Even still, pro-LGBT politicians did not feel quite secure in their supermajority. During a floor debate last month, while Assemblyman Bill Essayli (R) was speaking against the bill, Assemblyman Corey Jackson (D) “had to be restrained from physically confronting” him.
Newsom may have betrayed the same insecurity about how the bill would be received. Local reporter Ashley Zavala noted that “A signing note was not included with this bill, which is sometimes the case with high-profile legislation like this.” In other words, the bill is not too extreme for Newsom to sign, but it is too extreme for him to boast about signing.
Proponents of the legislation claim that it would prevent “forced outing” of students unwilling to share their sexual orientation, gender identity, or gender expression with their parents.
“That’s just categorically false because the students themselves make a public confession” to students, teachers, and other school staff, Komrosky declared. “The only people that are excluded from this public confession are the parents, the most important people in these children’s lives beside God Himself.”
The new California law changes the landscape for ongoing litigation over parental notification policies. Last August, California Attorney General Rob Bonta (D) sued Chino Valley Unified School District (USD), the first of at least seven California school districts to institute a parental notification policy. Bonta claimed the policy violated California law (before the passage of AB 1955) based on the CDE’s interpretation of the law.

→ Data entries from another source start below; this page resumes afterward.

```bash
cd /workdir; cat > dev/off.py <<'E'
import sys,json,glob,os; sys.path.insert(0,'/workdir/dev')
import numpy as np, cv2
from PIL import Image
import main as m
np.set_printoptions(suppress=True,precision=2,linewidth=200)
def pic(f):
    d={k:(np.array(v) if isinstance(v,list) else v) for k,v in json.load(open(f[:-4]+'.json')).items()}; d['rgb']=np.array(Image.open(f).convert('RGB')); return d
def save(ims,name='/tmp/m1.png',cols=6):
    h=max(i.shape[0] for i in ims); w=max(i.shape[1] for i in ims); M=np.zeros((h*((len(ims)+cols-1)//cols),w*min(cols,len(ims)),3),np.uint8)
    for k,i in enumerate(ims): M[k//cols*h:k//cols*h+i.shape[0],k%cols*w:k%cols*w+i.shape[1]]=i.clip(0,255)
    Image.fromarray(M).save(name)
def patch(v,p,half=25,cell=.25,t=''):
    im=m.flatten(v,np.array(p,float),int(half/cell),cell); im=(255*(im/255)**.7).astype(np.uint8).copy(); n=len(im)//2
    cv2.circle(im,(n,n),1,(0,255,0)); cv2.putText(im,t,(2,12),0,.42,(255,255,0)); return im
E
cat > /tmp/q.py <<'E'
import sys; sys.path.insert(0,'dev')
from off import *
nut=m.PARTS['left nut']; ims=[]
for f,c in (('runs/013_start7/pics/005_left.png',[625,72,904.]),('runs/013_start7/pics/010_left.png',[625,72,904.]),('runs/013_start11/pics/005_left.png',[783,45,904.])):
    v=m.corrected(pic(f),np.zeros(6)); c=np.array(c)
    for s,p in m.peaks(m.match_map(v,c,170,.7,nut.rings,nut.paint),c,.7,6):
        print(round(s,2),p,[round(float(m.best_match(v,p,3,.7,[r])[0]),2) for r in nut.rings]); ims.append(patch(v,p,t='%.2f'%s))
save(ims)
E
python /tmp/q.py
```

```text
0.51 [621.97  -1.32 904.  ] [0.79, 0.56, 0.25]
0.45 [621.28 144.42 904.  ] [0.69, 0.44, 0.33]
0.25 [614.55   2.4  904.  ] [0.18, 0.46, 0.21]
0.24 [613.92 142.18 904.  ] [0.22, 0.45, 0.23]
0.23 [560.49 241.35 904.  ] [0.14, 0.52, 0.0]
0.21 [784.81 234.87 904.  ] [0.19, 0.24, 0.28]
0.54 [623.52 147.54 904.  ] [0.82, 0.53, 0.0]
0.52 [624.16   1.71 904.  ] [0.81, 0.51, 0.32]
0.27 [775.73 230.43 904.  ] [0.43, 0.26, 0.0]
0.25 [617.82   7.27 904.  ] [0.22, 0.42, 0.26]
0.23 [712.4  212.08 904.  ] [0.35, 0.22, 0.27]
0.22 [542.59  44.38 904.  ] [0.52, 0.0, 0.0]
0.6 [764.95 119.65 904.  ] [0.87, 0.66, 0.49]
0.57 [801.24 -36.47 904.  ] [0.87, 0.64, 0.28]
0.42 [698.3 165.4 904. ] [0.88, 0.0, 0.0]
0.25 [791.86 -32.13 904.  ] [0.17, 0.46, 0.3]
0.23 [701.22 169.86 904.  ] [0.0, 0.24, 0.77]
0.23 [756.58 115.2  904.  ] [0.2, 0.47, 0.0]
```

Under most circumstances, the state legislature passing a ban on parental notification policies would be a tacit admission that state law did not previously prohibit such policies. In this case, the facts are a tad more complicated —but only a tad — because the legislature inserted language to argue that this bill “does not constitute a change in, but is declaratory of, existing law.”
Such ventriloquism may supply a fig leaf for the attorney general, but it will only deceive those ignorant of how law works. Since at least the time of the scholastic philosopher Thomas Aquinas, there has been a recognition that content of laws must be clearly communicated, so that the people who will be governed by them clearly know what is and isn’t prohibited. When a state passes a new law “declaratory of” its existing law, that’s a pretty clear indication that its existing law did not, in fact, declare the same thing.
“Who in their right mind thinks it’s a good idea to create and pass laws that make it illegal for parents to be part of their child’s educational experience?” protested Chino Valley USD School Board President Sonja Shaw in a statement provided to The Washington Stand. “Governor Newsom, Attorney General Bonta, Superintendent [Tony] Thurmond, and the rest of the political cartel have shown their true colors as cowards who prioritize special interests over the voices of parents. … Remember their names and their allies and the harm they have done to families when you vote.”
Some California-based residents and corporations are already voting with their feet, even before election day. This law was “the final straw” for Elon Musk, the world’s richest man, owner of Tesla, SpaceX, and X (formerly Twitter). He declared that, “because of this law and the many others that preceded it, attacking both families and companies,” he would move the headquarters of SpaceX and X from California to Texas. Tesla’s headquarters officially relocated from California to Texas in 2021.
“Parents are not the enemy,” pleaded Assembly Minority Leader James Gallagher (R). “They are critical to a child’s growth and wellbeing, and they have a constitutional right to be involved in their education. This new law says loud and clear that Newsom thinks politicians and school administrators trump parents when it comes to what’s best for kids. He is wrong.”
Joshua Arnold is a senior writer at The Washington Stand.